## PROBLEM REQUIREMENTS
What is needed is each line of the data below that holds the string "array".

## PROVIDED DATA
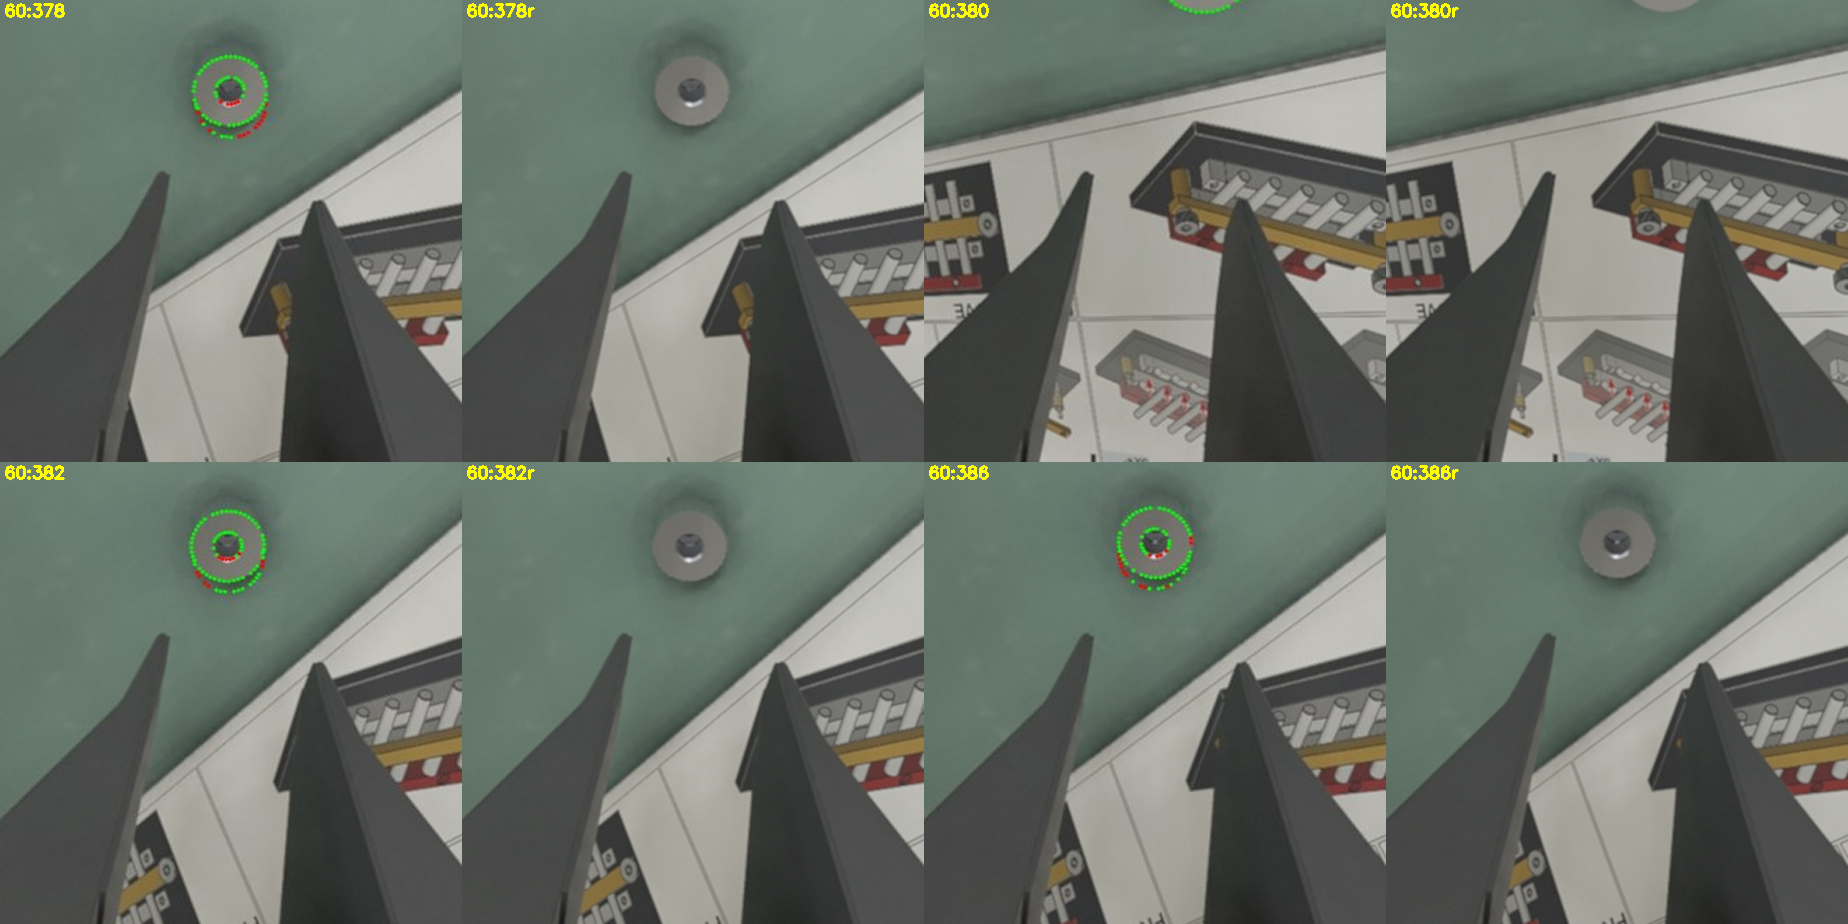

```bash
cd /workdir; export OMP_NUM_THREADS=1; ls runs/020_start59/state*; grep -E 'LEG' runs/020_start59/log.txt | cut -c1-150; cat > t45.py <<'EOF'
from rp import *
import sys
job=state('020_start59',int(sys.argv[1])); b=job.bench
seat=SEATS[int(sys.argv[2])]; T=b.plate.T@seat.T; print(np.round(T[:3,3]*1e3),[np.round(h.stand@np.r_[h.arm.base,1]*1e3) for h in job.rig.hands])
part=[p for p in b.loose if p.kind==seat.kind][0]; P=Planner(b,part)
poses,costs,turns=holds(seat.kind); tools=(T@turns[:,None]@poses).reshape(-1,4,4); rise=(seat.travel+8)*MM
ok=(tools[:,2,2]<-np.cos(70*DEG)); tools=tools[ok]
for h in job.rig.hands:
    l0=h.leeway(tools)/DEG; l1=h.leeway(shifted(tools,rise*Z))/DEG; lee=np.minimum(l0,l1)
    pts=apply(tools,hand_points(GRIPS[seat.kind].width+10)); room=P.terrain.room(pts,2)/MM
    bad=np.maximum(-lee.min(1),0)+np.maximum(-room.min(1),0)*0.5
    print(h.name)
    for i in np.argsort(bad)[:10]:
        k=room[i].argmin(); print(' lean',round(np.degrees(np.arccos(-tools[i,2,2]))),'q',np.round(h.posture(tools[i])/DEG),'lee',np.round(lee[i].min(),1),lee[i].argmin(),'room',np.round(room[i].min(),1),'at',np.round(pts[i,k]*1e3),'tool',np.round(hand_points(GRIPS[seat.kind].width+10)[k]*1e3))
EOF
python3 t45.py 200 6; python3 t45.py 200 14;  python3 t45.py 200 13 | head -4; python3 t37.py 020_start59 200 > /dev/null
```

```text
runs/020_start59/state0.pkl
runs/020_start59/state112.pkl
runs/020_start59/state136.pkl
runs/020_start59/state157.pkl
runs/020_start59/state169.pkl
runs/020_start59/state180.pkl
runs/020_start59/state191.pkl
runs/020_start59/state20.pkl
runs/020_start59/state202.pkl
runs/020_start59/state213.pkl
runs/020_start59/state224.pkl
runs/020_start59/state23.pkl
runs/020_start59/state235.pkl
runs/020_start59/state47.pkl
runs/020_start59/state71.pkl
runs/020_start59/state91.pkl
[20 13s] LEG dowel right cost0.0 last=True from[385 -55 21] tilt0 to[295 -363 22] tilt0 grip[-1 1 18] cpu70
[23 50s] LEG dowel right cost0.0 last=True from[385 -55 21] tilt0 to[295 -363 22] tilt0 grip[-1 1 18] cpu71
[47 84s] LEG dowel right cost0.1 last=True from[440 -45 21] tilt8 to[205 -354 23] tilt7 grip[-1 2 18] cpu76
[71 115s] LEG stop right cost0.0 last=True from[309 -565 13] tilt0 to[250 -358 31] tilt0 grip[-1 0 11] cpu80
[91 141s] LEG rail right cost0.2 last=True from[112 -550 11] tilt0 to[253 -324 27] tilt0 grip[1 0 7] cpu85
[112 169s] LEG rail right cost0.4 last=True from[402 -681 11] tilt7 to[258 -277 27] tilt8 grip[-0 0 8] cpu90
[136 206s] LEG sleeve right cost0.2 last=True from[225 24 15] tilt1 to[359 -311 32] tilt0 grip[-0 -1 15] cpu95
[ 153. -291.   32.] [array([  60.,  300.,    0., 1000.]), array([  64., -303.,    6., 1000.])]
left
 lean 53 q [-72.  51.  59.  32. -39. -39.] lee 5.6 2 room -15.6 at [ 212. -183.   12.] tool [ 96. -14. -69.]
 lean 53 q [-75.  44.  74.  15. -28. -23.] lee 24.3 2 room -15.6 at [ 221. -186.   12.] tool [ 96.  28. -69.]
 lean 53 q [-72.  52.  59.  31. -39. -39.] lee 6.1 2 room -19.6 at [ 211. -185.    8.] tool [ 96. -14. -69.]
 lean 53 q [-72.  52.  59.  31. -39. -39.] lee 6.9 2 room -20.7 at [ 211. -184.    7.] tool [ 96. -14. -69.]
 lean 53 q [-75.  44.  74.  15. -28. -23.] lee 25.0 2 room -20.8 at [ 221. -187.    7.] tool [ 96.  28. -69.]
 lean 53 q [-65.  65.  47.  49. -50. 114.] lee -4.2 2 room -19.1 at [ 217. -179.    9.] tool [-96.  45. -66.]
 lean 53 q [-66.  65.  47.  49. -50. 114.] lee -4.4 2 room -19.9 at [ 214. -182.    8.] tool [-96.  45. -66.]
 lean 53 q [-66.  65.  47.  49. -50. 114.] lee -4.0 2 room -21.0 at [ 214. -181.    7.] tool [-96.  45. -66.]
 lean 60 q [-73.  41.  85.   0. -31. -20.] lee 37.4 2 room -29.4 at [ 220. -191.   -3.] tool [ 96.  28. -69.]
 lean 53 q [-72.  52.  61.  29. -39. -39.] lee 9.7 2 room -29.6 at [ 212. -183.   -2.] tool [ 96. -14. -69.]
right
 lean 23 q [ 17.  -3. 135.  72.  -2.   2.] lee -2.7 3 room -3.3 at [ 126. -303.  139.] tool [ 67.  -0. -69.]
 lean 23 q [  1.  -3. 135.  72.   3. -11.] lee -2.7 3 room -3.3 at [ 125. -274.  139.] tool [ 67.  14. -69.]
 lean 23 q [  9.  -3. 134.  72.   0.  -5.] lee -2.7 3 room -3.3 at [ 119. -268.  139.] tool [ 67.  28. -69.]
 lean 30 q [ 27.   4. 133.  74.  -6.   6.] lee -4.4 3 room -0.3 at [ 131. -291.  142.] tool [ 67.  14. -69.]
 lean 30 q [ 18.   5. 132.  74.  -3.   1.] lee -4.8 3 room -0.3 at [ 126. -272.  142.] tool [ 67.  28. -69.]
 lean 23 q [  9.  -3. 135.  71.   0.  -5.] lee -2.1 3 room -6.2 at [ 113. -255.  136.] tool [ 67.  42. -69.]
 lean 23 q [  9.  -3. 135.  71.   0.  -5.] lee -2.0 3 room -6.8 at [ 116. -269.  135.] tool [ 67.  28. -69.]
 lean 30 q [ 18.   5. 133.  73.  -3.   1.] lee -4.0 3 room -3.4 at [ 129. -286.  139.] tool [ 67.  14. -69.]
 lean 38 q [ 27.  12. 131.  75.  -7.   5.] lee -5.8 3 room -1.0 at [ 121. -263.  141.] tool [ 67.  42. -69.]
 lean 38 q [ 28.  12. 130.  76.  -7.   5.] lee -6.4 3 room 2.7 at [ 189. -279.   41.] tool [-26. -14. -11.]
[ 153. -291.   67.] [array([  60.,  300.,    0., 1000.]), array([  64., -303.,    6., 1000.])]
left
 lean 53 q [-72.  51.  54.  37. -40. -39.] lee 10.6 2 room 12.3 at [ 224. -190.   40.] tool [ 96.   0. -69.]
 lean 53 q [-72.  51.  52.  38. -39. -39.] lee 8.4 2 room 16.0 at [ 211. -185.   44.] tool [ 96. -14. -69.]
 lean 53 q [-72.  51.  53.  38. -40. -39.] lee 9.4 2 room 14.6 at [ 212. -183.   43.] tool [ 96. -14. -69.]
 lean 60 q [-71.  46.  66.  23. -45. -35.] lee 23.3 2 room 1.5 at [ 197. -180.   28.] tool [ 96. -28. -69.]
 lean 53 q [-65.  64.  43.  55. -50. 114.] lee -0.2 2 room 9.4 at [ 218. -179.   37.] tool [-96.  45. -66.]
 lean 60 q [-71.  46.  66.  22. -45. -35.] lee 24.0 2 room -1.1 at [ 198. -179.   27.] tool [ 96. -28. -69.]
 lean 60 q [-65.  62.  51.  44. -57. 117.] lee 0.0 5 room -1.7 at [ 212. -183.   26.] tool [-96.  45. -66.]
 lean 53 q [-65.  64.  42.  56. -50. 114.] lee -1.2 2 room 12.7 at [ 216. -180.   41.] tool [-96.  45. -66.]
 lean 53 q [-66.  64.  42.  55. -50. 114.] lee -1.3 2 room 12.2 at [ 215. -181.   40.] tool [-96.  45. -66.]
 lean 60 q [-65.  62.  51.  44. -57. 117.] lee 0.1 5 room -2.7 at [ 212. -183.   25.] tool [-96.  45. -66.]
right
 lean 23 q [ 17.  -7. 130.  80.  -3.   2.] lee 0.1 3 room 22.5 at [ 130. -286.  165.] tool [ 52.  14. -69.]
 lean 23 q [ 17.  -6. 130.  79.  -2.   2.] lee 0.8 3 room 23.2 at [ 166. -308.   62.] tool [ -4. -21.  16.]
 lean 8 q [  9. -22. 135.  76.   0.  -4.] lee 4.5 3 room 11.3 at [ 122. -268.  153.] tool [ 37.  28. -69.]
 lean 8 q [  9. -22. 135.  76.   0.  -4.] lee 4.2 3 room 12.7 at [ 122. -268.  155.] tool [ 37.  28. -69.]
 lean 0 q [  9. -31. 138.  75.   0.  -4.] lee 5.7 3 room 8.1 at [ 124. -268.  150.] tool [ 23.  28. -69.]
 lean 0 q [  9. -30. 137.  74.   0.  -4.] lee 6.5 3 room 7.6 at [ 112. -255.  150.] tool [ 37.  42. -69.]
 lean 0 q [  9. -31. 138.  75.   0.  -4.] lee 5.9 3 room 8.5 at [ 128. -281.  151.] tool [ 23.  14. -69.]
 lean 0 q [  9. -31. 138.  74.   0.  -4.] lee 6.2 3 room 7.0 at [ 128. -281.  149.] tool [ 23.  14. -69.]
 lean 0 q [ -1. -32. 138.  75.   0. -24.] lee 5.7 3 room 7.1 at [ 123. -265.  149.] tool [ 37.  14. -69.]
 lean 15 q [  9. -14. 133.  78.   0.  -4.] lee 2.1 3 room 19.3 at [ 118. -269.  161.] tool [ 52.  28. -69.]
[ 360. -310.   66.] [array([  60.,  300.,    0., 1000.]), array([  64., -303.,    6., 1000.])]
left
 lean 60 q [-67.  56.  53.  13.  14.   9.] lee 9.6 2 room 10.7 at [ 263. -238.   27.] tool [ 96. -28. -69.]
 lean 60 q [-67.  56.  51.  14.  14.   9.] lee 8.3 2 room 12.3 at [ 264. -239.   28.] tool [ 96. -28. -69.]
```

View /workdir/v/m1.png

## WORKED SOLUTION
[ 153. -291.   32.] [array([  60.,  300.,    0., 1000.]), array([  64., -303.,    6., 1000.])]
[ 153. -291.   67.] [array([  60.,  300.,    0., 1000.]), array([  64., -303.,    6., 1000.])]
[ 360. -310.   66.] [array([  60.,  300.,    0., 1000.]), array([  64., -303.,    6., 1000.])]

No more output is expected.